Do your kids love dinosaurs and science?  Then they will love this ice egg preschool science exploration activity!



Let your kiddos explore states of matter (solid, liquid, gas), melting, freezing, and different temperatures with these cool ("cool"...get it?!  haha...) dinosaur eggs!!

We reviewed that dinosaurs, like other reptiles, grew in eggs.  We even have evidence that some dinosaurs guarded and protected their eggs and nest!

You do need to plan this activity a day in advance, but preparing for it only takes about five minutes...and when you pull it out, your kids will play with it for much longer than that!

To prepare your own dinosaur eggs, simply wedge a dinsosaur into a balloon. I like to use the little dinosaurs and the 12" balloons to make it easy.  Then add water, tie a knot, and stick it in the freezer over night.



When you're ready to play (or use it for science or fine motor time!), just pull it out of the freezer, snip the balloon off, and give the ice eggs to your kiddos.  I also gave them a bowl of warm water and pipettes to work with.  They loved them!!

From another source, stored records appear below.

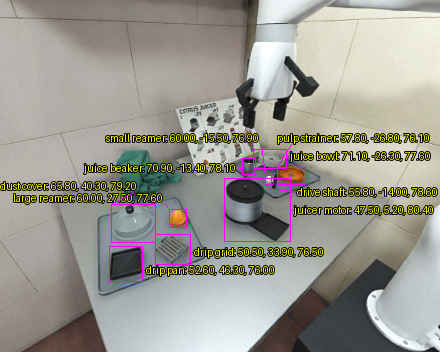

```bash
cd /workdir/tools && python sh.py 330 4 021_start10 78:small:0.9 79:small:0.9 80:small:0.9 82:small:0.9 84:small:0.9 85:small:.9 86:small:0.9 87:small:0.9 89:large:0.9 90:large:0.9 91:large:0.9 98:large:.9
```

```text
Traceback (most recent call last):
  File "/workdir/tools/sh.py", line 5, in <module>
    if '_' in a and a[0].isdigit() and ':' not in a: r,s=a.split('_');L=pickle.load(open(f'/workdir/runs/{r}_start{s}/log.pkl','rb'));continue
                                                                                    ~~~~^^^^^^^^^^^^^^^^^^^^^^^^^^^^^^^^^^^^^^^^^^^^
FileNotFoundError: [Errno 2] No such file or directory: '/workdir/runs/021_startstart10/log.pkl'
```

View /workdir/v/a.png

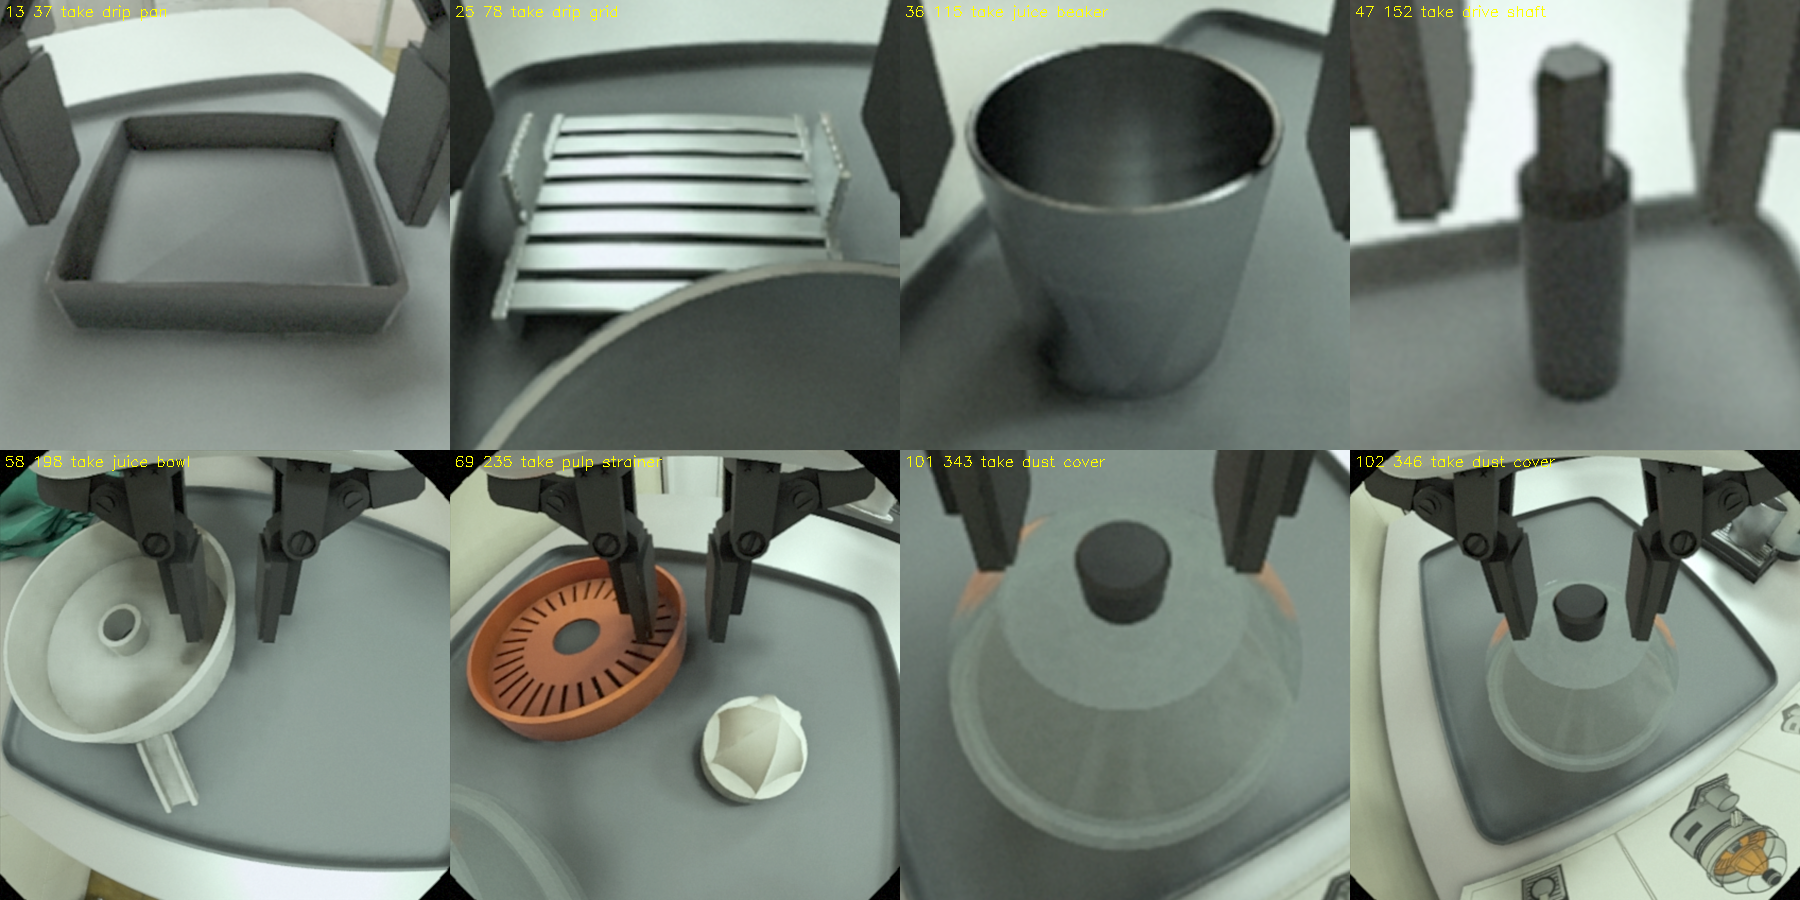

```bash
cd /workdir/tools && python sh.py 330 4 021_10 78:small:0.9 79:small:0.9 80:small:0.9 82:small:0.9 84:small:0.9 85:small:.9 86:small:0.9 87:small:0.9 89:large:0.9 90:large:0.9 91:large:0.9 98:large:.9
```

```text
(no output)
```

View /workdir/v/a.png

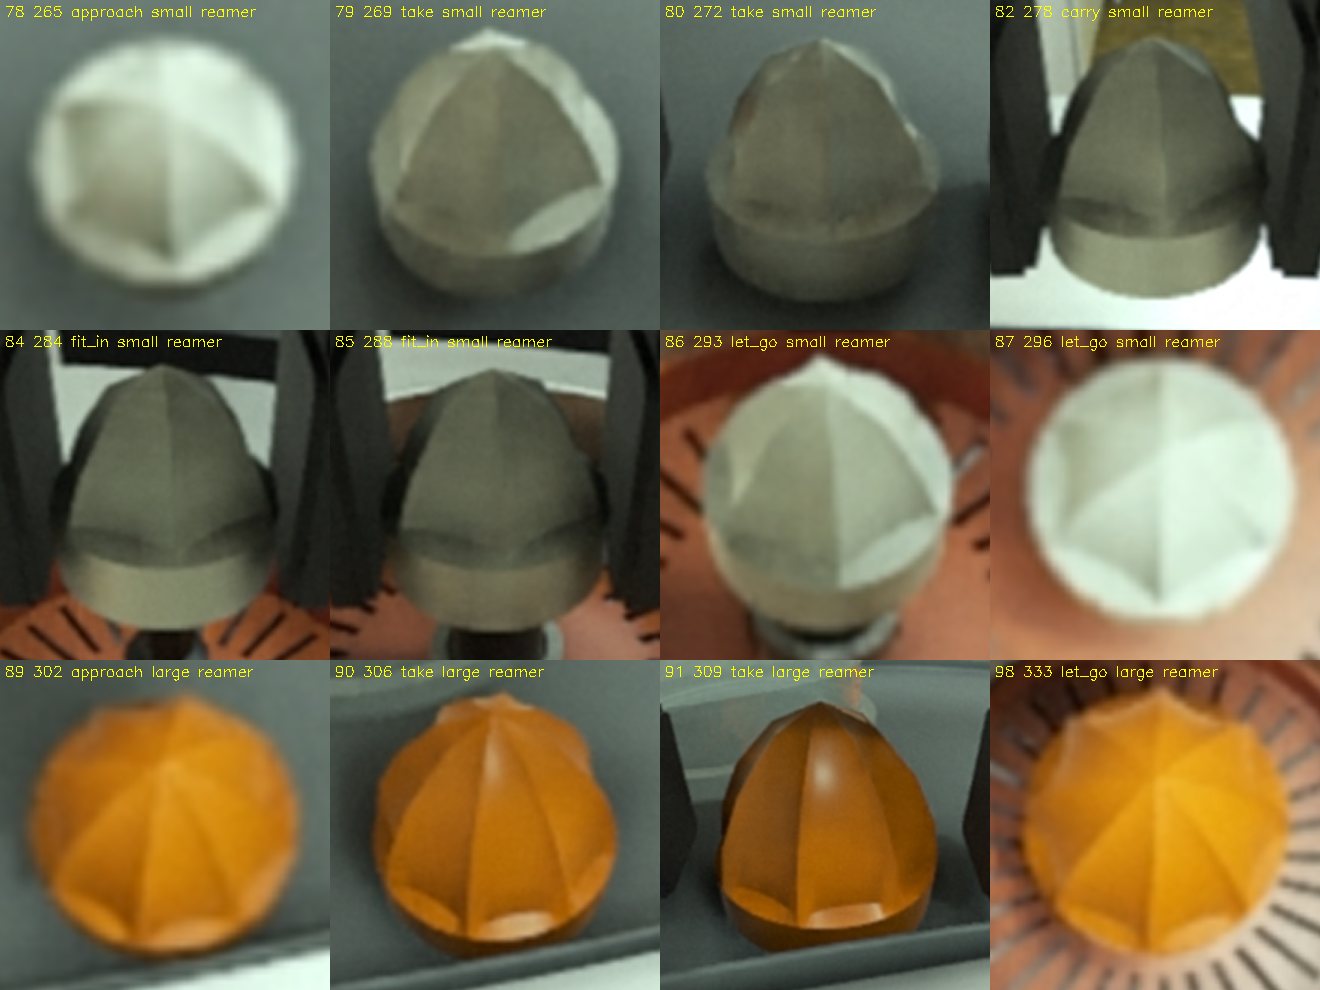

Even if you do not discuss any science concepts, your preschoolers and toddlers can experiment with different temperatures of water, melting, freezing, solids, liquids, and different tools.  Older kids can use it to create a common experience that can be used to discuss any of those concepts and others (like heat, energy, and molecules) in more detail.









They also had a great time throwing the last remaining chunks of ice egg to try and get it to break faster!  Some of the dinosaurs were stuck a long time!!



This science experiment/activity goes great with themes like spring, eggs, Easter, or (what we did) Dinosaurs!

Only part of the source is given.